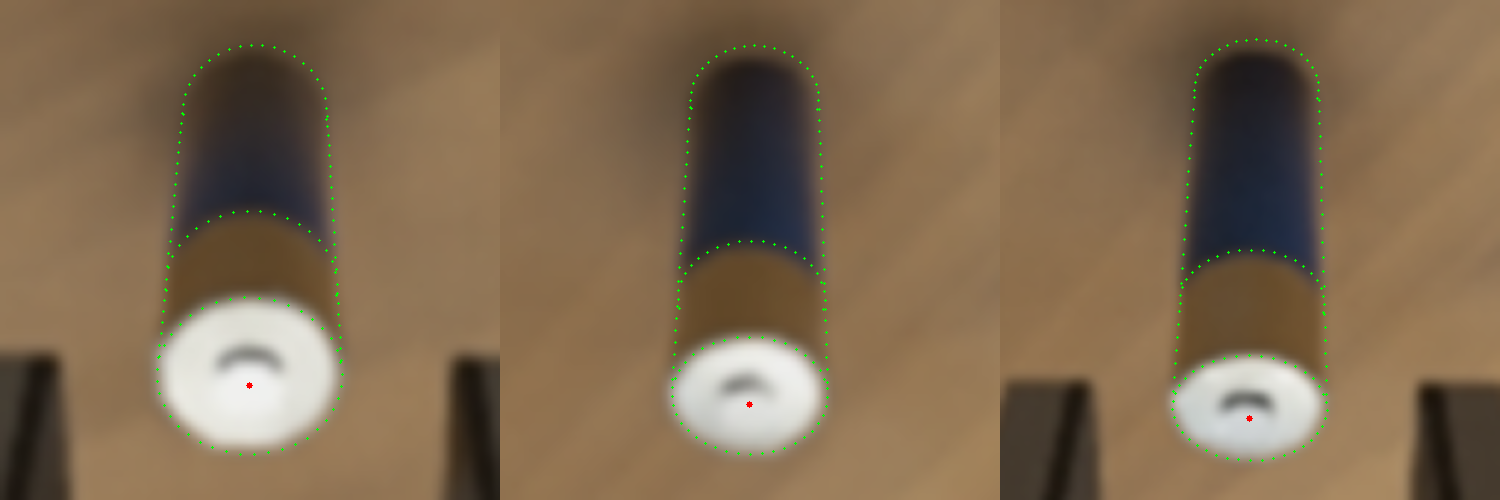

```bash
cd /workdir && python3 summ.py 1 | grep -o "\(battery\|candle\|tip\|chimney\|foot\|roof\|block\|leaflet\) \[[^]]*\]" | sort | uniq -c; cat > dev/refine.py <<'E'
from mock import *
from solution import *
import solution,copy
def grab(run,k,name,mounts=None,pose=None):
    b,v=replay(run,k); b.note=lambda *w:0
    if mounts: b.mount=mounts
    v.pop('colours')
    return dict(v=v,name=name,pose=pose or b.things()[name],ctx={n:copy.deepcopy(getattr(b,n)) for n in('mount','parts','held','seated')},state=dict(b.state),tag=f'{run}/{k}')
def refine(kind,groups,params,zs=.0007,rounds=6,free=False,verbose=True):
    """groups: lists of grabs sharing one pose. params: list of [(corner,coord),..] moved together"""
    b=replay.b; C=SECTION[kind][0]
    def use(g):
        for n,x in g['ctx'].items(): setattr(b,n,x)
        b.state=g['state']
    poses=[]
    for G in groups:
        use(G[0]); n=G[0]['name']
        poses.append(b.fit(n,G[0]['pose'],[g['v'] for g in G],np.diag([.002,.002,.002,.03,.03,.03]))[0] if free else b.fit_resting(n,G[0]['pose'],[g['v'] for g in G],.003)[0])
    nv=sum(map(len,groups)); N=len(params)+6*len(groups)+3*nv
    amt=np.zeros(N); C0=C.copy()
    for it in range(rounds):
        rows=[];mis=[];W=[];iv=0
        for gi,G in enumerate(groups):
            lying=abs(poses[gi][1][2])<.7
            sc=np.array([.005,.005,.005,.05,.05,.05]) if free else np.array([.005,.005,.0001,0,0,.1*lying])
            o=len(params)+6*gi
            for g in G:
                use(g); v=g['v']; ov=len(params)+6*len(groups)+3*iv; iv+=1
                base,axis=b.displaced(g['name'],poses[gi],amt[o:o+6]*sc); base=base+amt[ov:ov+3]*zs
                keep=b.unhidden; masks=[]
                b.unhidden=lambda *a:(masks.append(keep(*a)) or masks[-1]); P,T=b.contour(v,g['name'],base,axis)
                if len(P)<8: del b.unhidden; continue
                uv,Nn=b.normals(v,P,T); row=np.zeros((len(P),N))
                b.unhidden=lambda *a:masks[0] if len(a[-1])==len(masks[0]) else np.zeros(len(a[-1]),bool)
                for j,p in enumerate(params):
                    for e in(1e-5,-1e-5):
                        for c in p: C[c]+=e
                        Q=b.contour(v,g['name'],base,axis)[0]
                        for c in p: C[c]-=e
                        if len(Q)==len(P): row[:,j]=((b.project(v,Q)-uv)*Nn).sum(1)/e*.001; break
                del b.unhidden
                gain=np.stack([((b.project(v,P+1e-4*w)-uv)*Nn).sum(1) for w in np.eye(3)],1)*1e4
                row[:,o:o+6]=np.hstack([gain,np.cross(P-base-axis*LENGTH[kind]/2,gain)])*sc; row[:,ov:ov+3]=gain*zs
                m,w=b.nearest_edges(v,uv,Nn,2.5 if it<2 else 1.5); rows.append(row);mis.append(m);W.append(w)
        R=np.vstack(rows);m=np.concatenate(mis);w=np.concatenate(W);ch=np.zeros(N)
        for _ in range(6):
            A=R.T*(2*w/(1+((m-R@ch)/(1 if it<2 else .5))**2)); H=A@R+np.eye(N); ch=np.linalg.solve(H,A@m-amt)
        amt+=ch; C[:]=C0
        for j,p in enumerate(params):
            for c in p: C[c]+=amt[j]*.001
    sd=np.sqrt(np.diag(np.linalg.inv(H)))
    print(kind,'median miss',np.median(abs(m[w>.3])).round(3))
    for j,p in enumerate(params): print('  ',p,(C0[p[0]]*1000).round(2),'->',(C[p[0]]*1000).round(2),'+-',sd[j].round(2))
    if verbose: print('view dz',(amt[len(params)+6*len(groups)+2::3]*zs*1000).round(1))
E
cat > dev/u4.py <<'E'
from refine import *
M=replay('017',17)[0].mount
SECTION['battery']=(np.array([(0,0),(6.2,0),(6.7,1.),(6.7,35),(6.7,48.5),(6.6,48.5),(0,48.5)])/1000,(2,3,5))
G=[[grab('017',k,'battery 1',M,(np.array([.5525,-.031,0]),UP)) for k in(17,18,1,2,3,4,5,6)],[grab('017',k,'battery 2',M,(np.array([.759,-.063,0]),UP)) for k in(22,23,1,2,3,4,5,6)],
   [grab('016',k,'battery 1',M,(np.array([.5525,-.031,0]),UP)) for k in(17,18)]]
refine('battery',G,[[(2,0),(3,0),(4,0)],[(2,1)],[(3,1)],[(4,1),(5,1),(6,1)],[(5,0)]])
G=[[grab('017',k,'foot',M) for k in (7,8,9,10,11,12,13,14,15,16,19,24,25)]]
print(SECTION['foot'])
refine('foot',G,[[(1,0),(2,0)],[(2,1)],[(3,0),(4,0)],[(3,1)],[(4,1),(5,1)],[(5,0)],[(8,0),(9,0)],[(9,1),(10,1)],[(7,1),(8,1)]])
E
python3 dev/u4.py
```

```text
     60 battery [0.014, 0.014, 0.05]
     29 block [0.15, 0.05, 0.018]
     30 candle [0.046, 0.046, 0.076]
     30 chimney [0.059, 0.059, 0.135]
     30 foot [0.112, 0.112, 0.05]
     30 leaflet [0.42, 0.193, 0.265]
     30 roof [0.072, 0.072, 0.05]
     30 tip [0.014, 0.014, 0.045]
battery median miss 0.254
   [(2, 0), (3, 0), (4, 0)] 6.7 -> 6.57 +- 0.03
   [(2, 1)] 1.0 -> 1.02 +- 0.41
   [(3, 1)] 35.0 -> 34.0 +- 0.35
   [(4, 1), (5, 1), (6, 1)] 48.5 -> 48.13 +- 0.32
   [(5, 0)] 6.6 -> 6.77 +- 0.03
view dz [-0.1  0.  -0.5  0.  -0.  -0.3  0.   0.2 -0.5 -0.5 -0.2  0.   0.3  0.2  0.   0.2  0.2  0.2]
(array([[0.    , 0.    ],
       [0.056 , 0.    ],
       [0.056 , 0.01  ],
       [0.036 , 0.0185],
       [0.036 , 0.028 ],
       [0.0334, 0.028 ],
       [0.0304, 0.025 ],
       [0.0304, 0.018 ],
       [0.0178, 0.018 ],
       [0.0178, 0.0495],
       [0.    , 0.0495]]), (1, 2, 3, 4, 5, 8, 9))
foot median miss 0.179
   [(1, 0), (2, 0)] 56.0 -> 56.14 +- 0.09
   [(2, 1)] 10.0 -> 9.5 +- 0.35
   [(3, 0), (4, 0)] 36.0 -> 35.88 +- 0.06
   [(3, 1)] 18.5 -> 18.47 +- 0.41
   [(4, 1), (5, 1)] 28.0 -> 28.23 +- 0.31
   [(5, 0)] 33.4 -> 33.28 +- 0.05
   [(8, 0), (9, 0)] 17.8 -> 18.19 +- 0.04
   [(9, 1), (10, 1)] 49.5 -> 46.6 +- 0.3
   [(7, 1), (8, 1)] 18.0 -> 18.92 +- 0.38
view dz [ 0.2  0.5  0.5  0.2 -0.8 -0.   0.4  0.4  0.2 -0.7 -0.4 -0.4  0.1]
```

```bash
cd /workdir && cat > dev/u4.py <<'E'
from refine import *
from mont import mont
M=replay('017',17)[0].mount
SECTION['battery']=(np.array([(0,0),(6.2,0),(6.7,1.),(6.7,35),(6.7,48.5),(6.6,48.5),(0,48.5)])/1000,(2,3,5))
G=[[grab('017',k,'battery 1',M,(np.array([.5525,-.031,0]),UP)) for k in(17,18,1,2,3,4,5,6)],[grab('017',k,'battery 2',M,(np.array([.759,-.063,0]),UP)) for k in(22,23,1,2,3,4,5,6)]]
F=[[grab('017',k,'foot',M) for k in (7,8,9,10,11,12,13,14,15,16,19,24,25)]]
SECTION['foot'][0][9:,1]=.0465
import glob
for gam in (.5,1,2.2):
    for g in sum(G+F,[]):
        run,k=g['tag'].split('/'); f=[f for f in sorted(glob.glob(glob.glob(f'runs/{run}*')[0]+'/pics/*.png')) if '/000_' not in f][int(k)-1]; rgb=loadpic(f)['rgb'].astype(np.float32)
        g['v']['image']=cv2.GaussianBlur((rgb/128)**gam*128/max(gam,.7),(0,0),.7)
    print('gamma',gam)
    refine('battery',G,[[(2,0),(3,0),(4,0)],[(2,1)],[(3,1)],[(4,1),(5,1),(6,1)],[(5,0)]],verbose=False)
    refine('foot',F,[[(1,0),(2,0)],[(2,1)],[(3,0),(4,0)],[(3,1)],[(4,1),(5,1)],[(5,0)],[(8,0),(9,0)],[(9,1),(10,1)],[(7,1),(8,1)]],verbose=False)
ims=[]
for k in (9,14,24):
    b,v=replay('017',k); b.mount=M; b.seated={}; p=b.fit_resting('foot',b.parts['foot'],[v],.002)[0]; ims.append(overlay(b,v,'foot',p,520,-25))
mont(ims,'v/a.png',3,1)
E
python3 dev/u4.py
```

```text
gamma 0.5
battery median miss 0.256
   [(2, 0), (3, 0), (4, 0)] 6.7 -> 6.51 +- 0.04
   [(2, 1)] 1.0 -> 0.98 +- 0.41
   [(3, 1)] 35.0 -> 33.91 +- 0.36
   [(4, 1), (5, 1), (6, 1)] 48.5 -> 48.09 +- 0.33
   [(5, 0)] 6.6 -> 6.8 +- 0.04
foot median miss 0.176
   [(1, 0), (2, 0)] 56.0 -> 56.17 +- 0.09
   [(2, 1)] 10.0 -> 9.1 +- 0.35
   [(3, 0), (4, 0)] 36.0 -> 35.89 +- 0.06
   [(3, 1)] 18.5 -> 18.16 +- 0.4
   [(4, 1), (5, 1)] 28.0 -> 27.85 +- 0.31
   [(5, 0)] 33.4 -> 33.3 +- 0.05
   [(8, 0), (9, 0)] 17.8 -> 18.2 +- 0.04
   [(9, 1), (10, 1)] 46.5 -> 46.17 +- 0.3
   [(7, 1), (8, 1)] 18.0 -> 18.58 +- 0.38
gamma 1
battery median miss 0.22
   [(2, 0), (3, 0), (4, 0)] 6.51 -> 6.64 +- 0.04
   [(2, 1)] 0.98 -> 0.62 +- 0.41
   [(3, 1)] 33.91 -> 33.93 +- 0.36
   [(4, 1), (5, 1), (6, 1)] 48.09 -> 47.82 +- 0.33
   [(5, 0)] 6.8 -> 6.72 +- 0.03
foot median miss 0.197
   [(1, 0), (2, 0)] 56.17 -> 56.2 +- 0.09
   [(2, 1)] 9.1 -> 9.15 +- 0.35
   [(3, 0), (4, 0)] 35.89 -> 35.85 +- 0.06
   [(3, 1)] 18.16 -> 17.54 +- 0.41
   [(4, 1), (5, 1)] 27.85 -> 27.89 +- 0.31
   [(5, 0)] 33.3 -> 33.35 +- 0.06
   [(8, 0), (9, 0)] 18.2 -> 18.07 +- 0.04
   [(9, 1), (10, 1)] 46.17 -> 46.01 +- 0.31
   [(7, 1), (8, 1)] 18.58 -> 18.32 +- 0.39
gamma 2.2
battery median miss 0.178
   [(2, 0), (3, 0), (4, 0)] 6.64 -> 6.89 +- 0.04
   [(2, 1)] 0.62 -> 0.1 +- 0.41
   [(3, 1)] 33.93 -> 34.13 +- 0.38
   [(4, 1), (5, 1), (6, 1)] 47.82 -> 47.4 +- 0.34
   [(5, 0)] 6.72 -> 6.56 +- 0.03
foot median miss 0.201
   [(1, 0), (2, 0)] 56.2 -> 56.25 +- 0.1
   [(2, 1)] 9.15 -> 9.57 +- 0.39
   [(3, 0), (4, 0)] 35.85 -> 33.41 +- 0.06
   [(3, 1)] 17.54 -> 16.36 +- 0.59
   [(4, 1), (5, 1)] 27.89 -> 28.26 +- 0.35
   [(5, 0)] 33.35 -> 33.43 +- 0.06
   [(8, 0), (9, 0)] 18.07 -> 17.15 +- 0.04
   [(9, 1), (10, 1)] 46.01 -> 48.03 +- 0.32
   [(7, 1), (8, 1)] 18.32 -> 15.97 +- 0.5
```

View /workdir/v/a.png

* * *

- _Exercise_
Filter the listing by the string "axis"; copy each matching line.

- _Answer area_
                base,axis=b.displaced(g['name'],poses[gi],amt[o:o+6]*sc); base=base+amt[ov:ov+3]*zs
                b.unhidden=lambda *a:(masks.append(keep(*a)) or masks[-1]); P,T=b.contour(v,g['name'],base,axis)
                        Q=b.contour(v,g['name'],base,axis)[0]
                row[:,o:o+6]=np.hstack([gain,np.cross(P-base-axis*LENGTH[kind]/2,gain)])*sc; row[:,ov:ov+3]=gain*zs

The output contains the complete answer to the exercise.